Вскочив, он одним рывком выдергивает меня из кресла и прижимает так, что у меня в глазах темнеет. Удерживаясь на краешке сознания, выдыхаю:
— Отпусти, сволочь…
Но его хватка ничуть не ослабевает. Он куда-то тащит меня, и я даже не касаюсь ногами пола, болтаясь у него в руках. Потом мы вместе падаем, и у меня на секунду исчезает сердце, я перестаю его ощущать. А когда оживает вновь, колотится так бешено, словно я скачу галопом, и от этого кровь шумит в голове, заглушая все звуки. Я чувствую, как с меня сдирают одежду, и пытаюсь сопротивляться, но жесткая рука сжимает мне горло, норовя придушить, и приходится замереть, чтобы не лишиться тоненькой струйки воздуха. Стоит мне двинуть коленом, как кислород перекрывается, и я начинаю с ужасом хватать ртом. Выдавить из себя ни слова уже не могу, и, кажется, что звуков больше никаких не издам, кроме хрипа, очень похожего на предсмертный.

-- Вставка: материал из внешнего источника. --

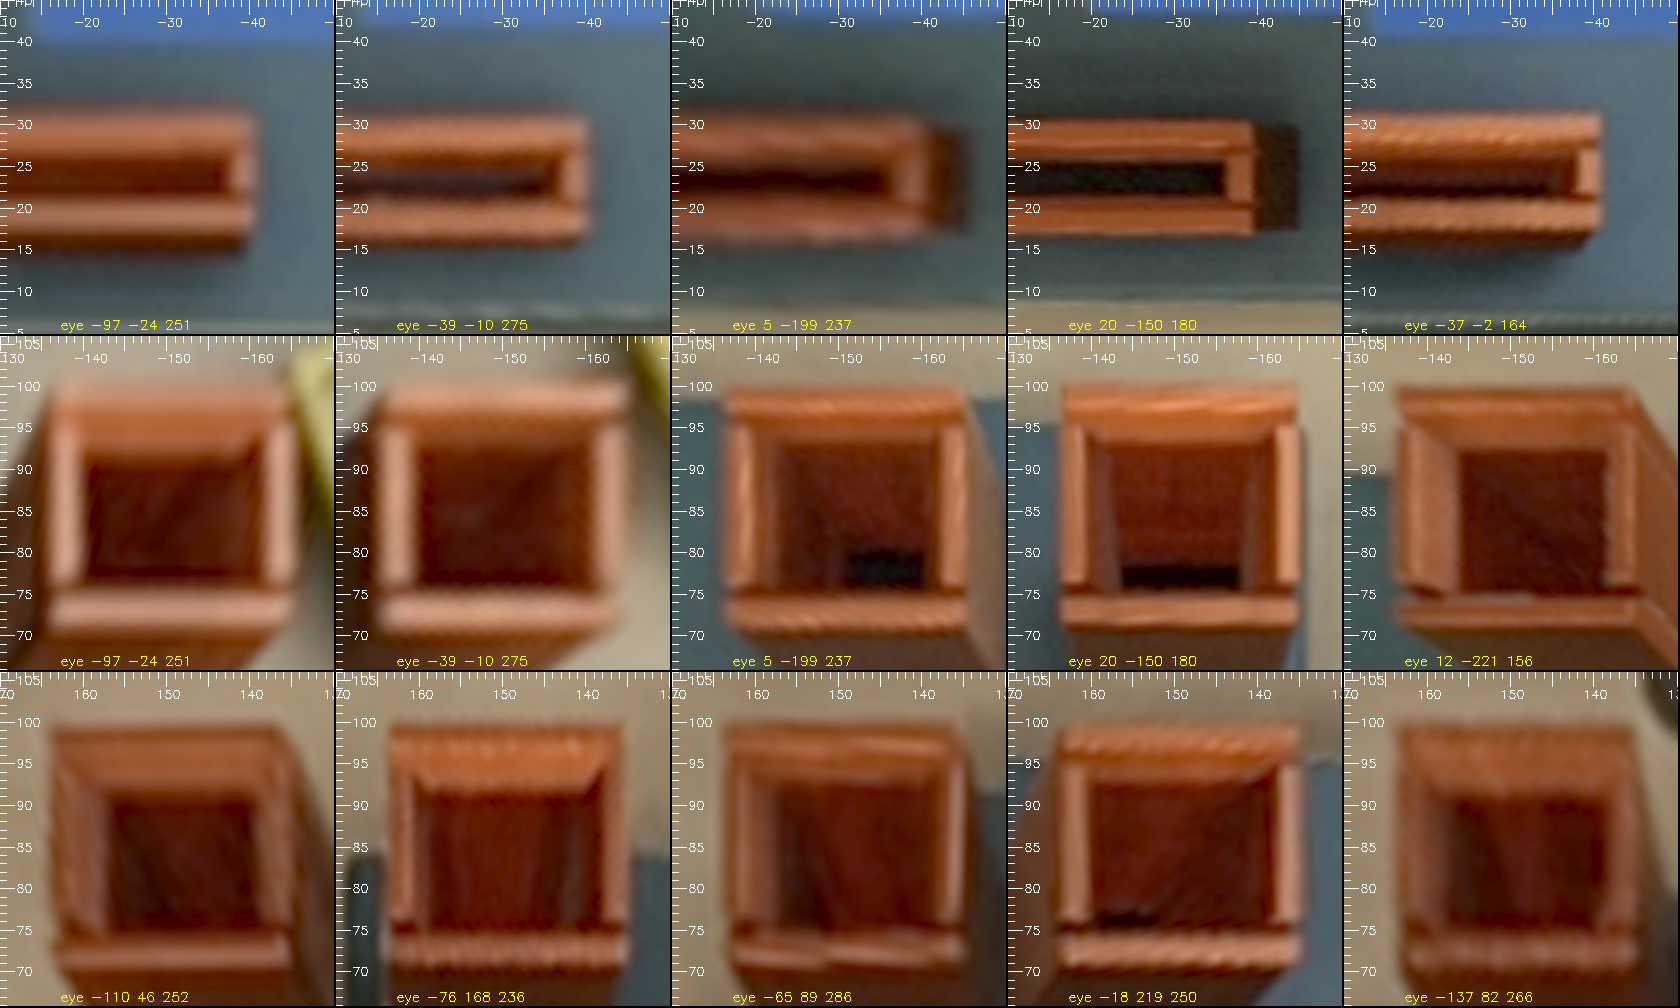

И вдруг отчетливо, будто сознание уже отделилось от тела и способно анализировать отстраненно, понимаю: «Вот они твои воображаемые игры в некрофилию — откликнулись. Сейчас он придушит тебя и изнасилует. Податливое, мягкое тело, еще сохраняющее тепло, но уже не требующее чего-то для себя…»
Эта мысль пугает реальностью очертаний. Влас Малыгин вполне может войти в роль Джека-потрошителя, он ведь хороший артист, с этим не поспоришь. Обмякаю, не дождавшись, пока он лишит меня последнего глотка воздуха. И все, что жаждет в нем реванша, входит в меня и заполняет пустоту, которую я и сама уже не могла выдерживать.
По телу разливается такой восторг, что кажется, будто Влас дотянулся и до души, не может ведь телесное наслаждение обернуться такой благодатью. Это тянется долго, очень долго, но я молюсь лишь о том, чтобы он вообще никогда не отрывался от меня, и ну ее к черту, эту работу…
— Разреши мне остаться с тобой, — шепчет он, прижимаясь к моему плечу влажной щекой. — Не хочешь замуж, я и просить не буду. Но позволь мне быть с тобой рядом.